Dua ajuan panglima terus menjalin kontak dengan regu penolong yang menjemput kami. Hampir tengah malam, dua kendaraan operasional militer, seingat saya pikap dobel kabin tiba menjemput kami. Dengan kondisi letih, kami lega. Kami semua pindah ke mobil, sebagian di dalam kabin, sementara tiga jurnalis yang ikut rombongan di bak terbuka pikap militer.
Baca juga: Menembus Hutan, Mengendus Jejak Konflik Satwa
Perjalanan menuju Padang Sidimpuan, Tapanuli Selatan. Di sana kami istirahat di Markas TNI setempat. Hari sudah berganti pada tanggal berikutnya. Tidak lama lagi waktu sahur akan tiba. Saya istirahat di Padang Sidimpuan, dan besoknya bertemu Mas Parmin di Panyabungan.

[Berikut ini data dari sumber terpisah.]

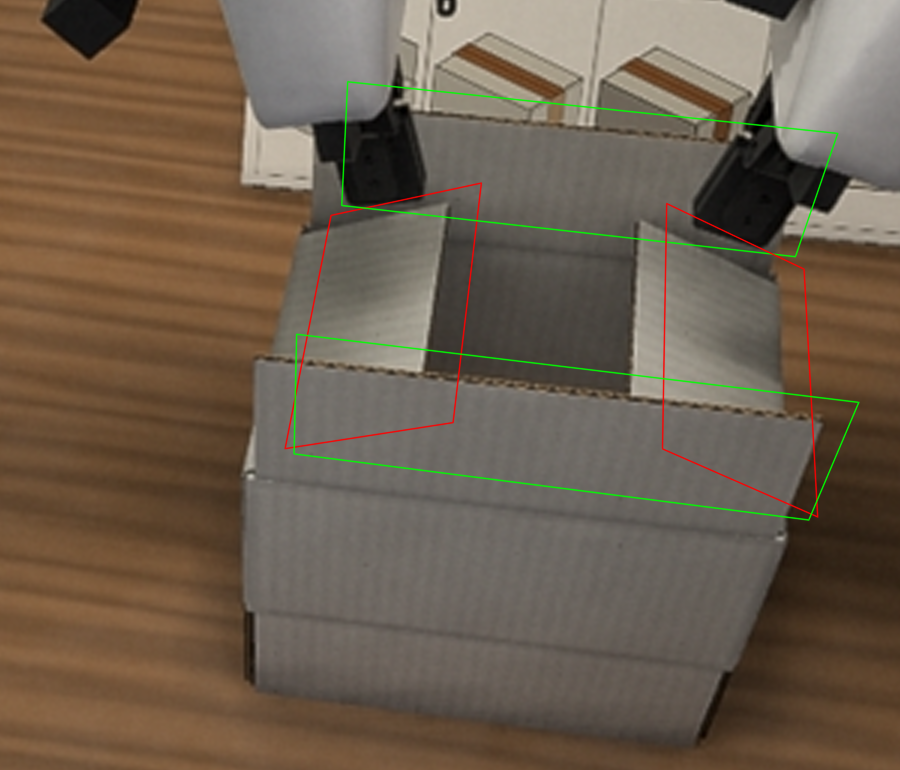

Selama perjalanan dengan heli, Mas Parmin menunggu saya di pos terakhir. Dia menyangka heli akan kembali. Malam, saat saya dijemput tim evakuasi, saya memberi kabar kalau perjalanan dalam gangguan. Kami sepakat bertemu di Panyabungan esoknya. Setelah peristiwa itu, saya masih berada di Kota Natal untuk melewatkan malam Idul Fitri sana.
Kota Natal ini pernah diperebutkan bangsa Portugis, Inggris, Perancis, dan Belanda, seperti yang tertera dalam buku Greget Tuantu Rao karya Basyral Hamidi Harahap (2007). Eduard Douwes Dekker atau Multatuli juga pernah bertugas di kota ini sebagai petugas kontrolir pada 1842-1843. Warga kota ini ramah. Mereka berusaha bangkit dari keterbelakangan yang terjadi sejak zaman Multatuli di sana.
Malam itu, saya menikmati tradisi malam Lebaran dan sajian kuliner khas warga setempat. Tugas yang mendebarkan di Mandailing Natal berakhir dengan manis. Saya tidak pernah menyesalinya.